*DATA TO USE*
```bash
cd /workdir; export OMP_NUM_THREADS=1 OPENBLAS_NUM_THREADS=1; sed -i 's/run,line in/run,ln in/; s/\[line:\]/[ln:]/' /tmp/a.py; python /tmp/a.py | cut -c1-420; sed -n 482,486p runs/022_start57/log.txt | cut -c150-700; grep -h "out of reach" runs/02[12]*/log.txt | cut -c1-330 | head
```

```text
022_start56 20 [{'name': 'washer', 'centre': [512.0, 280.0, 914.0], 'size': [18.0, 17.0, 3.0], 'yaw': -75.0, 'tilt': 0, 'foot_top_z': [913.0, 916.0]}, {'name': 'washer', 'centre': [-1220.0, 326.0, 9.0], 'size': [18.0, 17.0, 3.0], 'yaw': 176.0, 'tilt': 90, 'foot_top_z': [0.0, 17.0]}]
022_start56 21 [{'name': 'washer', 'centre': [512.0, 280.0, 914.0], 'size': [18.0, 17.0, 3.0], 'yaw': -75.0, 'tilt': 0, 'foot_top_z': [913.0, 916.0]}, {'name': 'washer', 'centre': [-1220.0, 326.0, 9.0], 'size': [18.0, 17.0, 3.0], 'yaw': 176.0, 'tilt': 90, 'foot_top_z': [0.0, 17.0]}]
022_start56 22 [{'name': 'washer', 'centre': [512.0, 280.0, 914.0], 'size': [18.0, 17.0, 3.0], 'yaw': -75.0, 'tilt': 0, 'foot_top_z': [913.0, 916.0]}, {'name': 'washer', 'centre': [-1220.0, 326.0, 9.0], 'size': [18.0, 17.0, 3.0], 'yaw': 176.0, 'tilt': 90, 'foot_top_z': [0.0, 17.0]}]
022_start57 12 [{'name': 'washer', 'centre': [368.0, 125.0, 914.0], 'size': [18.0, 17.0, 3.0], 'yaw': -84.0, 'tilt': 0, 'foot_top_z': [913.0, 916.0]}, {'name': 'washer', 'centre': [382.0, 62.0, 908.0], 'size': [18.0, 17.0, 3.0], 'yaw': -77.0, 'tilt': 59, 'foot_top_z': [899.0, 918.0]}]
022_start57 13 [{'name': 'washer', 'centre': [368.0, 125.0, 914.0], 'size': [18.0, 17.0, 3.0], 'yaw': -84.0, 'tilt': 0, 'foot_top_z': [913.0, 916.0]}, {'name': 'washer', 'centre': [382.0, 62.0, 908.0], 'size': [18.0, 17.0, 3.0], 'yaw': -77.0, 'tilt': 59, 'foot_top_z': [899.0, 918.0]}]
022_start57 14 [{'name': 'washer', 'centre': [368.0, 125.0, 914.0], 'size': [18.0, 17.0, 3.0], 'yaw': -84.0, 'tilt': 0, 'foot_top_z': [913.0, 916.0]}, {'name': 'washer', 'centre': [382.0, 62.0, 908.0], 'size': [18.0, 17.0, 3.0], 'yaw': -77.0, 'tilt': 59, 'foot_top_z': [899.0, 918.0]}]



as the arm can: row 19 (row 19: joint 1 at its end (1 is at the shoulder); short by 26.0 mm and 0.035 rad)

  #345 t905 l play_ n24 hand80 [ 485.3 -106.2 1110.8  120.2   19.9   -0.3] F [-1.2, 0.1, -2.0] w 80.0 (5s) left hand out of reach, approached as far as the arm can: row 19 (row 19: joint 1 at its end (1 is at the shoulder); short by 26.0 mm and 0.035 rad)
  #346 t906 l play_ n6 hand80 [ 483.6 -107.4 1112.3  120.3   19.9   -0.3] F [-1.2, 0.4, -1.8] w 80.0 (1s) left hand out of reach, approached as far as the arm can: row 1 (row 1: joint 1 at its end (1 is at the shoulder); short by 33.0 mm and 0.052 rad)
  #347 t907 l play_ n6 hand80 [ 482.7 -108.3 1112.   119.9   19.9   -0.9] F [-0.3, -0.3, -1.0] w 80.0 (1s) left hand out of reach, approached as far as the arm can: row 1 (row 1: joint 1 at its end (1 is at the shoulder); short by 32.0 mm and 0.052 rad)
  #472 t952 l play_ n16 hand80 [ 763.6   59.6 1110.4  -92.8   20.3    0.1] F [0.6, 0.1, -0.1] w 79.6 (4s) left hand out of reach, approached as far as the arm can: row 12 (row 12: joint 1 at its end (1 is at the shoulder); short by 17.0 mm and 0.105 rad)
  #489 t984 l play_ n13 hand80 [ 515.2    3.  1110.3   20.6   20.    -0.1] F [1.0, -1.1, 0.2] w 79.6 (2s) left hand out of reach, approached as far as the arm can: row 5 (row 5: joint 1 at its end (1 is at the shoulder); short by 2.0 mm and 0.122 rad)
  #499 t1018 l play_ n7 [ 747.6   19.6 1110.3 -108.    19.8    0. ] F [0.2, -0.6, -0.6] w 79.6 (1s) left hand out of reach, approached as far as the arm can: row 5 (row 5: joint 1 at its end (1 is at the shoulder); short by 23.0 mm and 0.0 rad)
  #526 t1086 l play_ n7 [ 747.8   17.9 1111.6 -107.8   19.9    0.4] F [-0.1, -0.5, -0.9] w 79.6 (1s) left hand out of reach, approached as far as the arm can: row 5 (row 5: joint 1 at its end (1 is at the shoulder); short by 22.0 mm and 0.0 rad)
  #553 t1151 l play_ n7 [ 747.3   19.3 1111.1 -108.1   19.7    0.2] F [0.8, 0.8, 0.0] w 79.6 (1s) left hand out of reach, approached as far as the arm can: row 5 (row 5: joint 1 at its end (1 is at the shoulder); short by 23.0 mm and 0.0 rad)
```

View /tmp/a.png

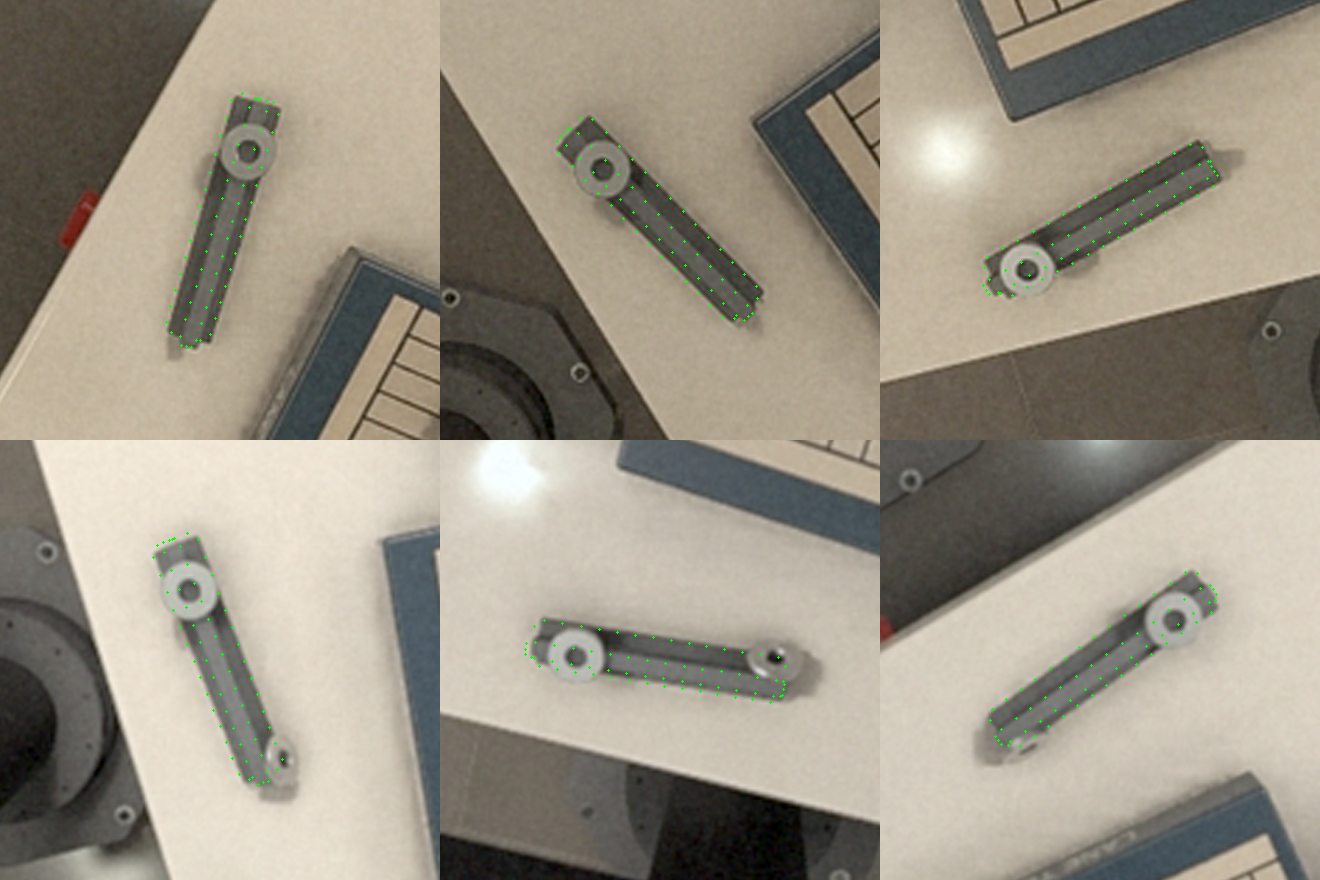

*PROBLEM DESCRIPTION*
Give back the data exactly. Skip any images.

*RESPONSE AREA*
```bash
cd /workdir; export OMP_NUM_THREADS=1 OPENBLAS_NUM_THREADS=1; sed -i 's/run,line in/run,ln in/; s/\[line:\]/[ln:]/' /tmp/a.py; python /tmp/a.py | cut -c1-420; sed -n 482,486p runs/022_start57/log.txt | cut -c150-700; grep -h "out of reach" runs/02[12]*/log.txt | cut -c1-330 | head
```

```text
022_start56 20 [{'name': 'washer', 'centre': [512.0, 280.0, 914.0], 'size': [18.0, 17.0, 3.0], 'yaw': -75.0, 'tilt': 0, 'foot_top_z': [913.0, 916.0]}, {'name': 'washer', 'centre': [-1220.0, 326.0, 9.0], 'size': [18.0, 17.0, 3.0], 'yaw': 176.0, 'tilt': 90, 'foot_top_z': [0.0, 17.0]}]
022_start56 21 [{'name': 'washer', 'centre': [512.0, 280.0, 914.0], 'size': [18.0, 17.0, 3.0], 'yaw': -75.0, 'tilt': 0, 'foot_top_z': [913.0, 916.0]}, {'name': 'washer', 'centre': [-1220.0, 326.0, 9.0], 'size': [18.0, 17.0, 3.0], 'yaw': 176.0, 'tilt': 90, 'foot_top_z': [0.0, 17.0]}]
022_start56 22 [{'name': 'washer', 'centre': [512.0, 280.0, 914.0], 'size': [18.0, 17.0, 3.0], 'yaw': -75.0, 'tilt': 0, 'foot_top_z': [913.0, 916.0]}, {'name': 'washer', 'centre': [-1220.0, 326.0, 9.0], 'size': [18.0, 17.0, 3.0], 'yaw': 176.0, 'tilt': 90, 'foot_top_z': [0.0, 17.0]}]
022_start57 12 [{'name': 'washer', 'centre': [368.0, 125.0, 914.0], 'size': [18.0, 17.0, 3.0], 'yaw': -84.0, 'tilt': 0, 'foot_top_z': [913.0, 916.0]}, {'name': 'washer', 'centre': [382.0, 62.0, 908.0], 'size': [18.0, 17.0, 3.0], 'yaw': -77.0, 'tilt': 59, 'foot_top_z': [899.0, 918.0]}]
022_start57 13 [{'name': 'washer', 'centre': [368.0, 125.0, 914.0], 'size': [18.0, 17.0, 3.0], 'yaw': -84.0, 'tilt': 0, 'foot_top_z': [913.0, 916.0]}, {'name': 'washer', 'centre': [382.0, 62.0, 908.0], 'size': [18.0, 17.0, 3.0], 'yaw': -77.0, 'tilt': 59, 'foot_top_z': [899.0, 918.0]}]
022_start57 14 [{'name': 'washer', 'centre': [368.0, 125.0, 914.0], 'size': [18.0, 17.0, 3.0], 'yaw': -84.0, 'tilt': 0, 'foot_top_z': [913.0, 916.0]}, {'name': 'washer', 'centre': [382.0, 62.0, 908.0], 'size': [18.0, 17.0, 3.0], 'yaw': -77.0, 'tilt': 59, 'foot_top_z': [899.0, 918.0]}]



as the arm can: row 19 (row 19: joint 1 at its end (1 is at the shoulder); short by 26.0 mm and 0.035 rad)

  #345 t905 l play_ n24 hand80 [ 485.3 -106.2 1110.8  120.2   19.9   -0.3] F [-1.2, 0.1, -2.0] w 80.0 (5s) left hand out of reach, approached as far as the arm can: row 19 (row 19: joint 1 at its end (1 is at the shoulder); short by 26.0 mm and 0.035 rad)
  #346 t906 l play_ n6 hand80 [ 483.6 -107.4 1112.3  120.3   19.9   -0.3] F [-1.2, 0.4, -1.8] w 80.0 (1s) left hand out of reach, approached as far as the arm can: row 1 (row 1: joint 1 at its end (1 is at the shoulder); short by 33.0 mm and 0.052 rad)
  #347 t907 l play_ n6 hand80 [ 482.7 -108.3 1112.   119.9   19.9   -0.9] F [-0.3, -0.3, -1.0] w 80.0 (1s) left hand out of reach, approached as far as the arm can: row 1 (row 1: joint 1 at its end (1 is at the shoulder); short by 32.0 mm and 0.052 rad)
  #472 t952 l play_ n16 hand80 [ 763.6   59.6 1110.4  -92.8   20.3    0.1] F [0.6, 0.1, -0.1] w 79.6 (4s) left hand out of reach, approached as far as the arm can: row 12 (row 12: joint 1 at its end (1 is at the shoulder); short by 17.0 mm and 0.105 rad)
  #489 t984 l play_ n13 hand80 [ 515.2    3.  1110.3   20.6   20.    -0.1] F [1.0, -1.1, 0.2] w 79.6 (2s) left hand out of reach, approached as far as the arm can: row 5 (row 5: joint 1 at its end (1 is at the shoulder); short by 2.0 mm and 0.122 rad)
  #499 t1018 l play_ n7 [ 747.6   19.6 1110.3 -108.    19.8    0. ] F [0.2, -0.6, -0.6] w 79.6 (1s) left hand out of reach, approached as far as the arm can: row 5 (row 5: joint 1 at its end (1 is at the shoulder); short by 23.0 mm and 0.0 rad)
  #526 t1086 l play_ n7 [ 747.8   17.9 1111.6 -107.8   19.9    0.4] F [-0.1, -0.5, -0.9] w 79.6 (1s) left hand out of reach, approached as far as the arm can: row 5 (row 5: joint 1 at its end (1 is at the shoulder); short by 22.0 mm and 0.0 rad)
  #553 t1151 l play_ n7 [ 747.3   19.3 1111.1 -108.1   19.7    0.2] F [0.8, 0.8, 0.0] w 79.6 (1s) left hand out of reach, approached as far as the arm can: row 5 (row 5: joint 1 at its end (1 is at the shoulder); short by 23.0 mm and 0.0 rad)
```

View /tmp/a.png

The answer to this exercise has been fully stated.